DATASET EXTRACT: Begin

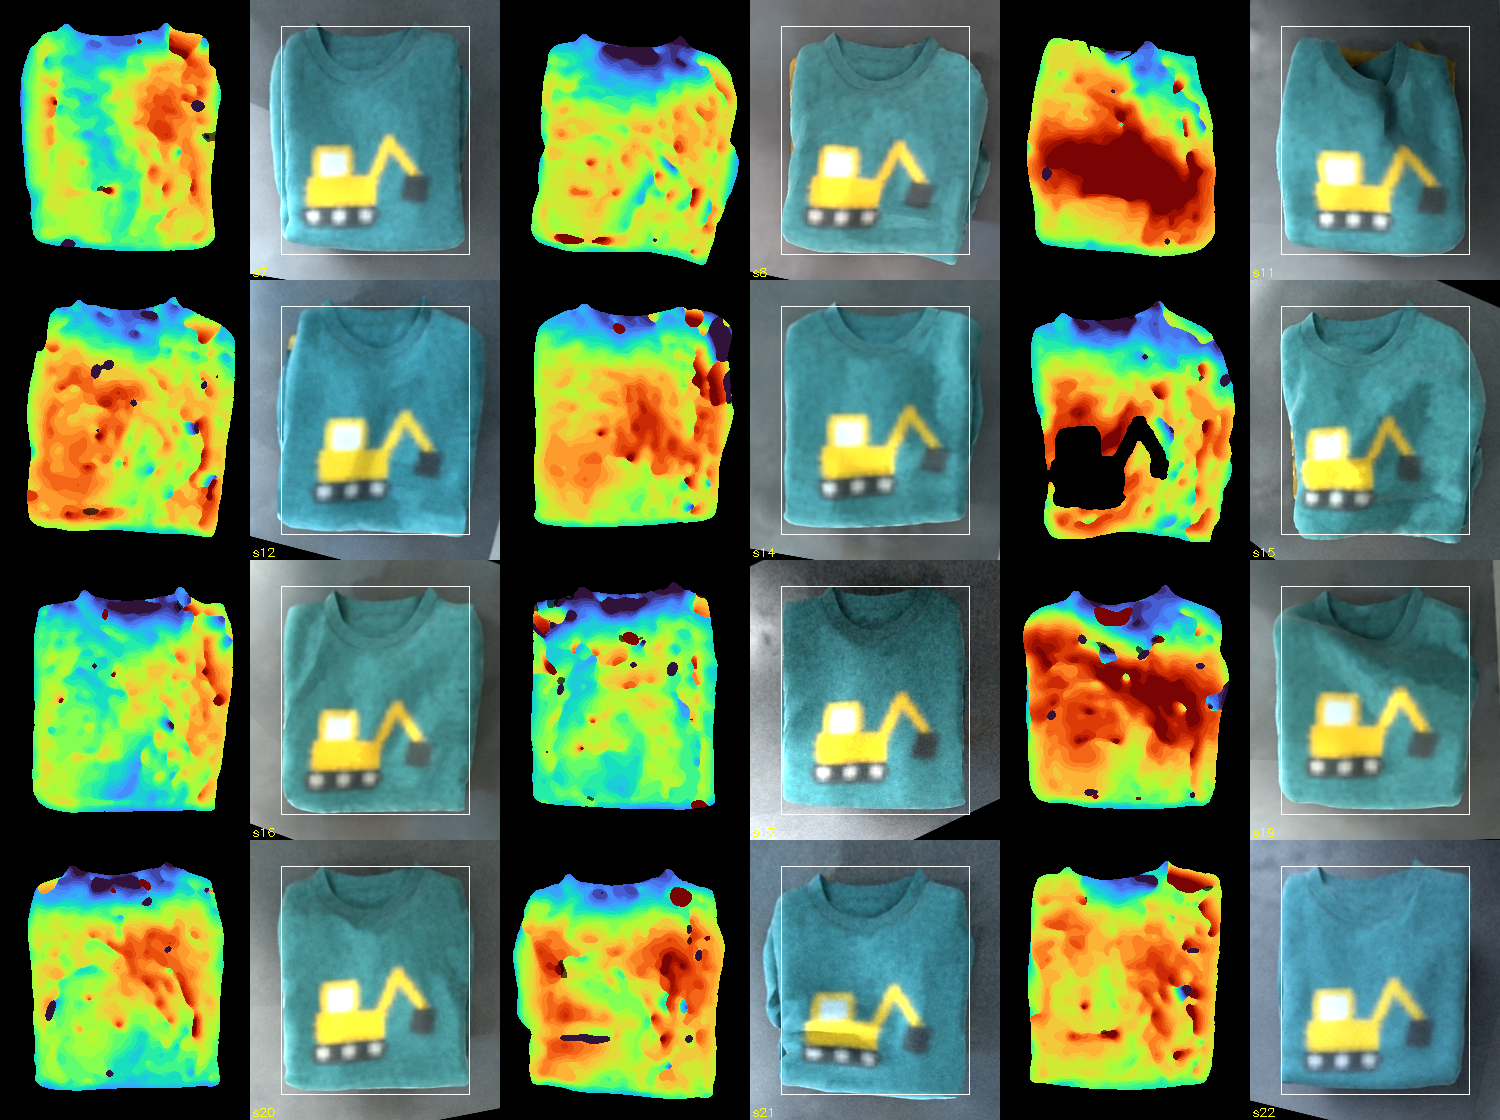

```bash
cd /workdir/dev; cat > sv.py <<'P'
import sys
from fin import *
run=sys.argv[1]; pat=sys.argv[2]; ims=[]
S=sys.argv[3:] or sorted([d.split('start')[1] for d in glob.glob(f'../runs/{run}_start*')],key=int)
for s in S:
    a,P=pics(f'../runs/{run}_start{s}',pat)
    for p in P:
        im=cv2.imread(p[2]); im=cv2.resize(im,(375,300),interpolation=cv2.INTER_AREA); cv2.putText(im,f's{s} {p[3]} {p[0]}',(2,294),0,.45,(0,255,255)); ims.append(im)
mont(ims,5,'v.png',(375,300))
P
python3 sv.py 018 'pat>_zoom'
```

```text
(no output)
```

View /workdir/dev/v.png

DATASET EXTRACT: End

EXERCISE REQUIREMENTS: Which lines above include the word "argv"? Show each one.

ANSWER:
run=sys.argv[1]; pat=sys.argv[2]; ims=[]
S=sys.argv[3:] or sorted([d.split('start')[1] for d in glob.glob(f'../runs/{run}_start*')],key=int)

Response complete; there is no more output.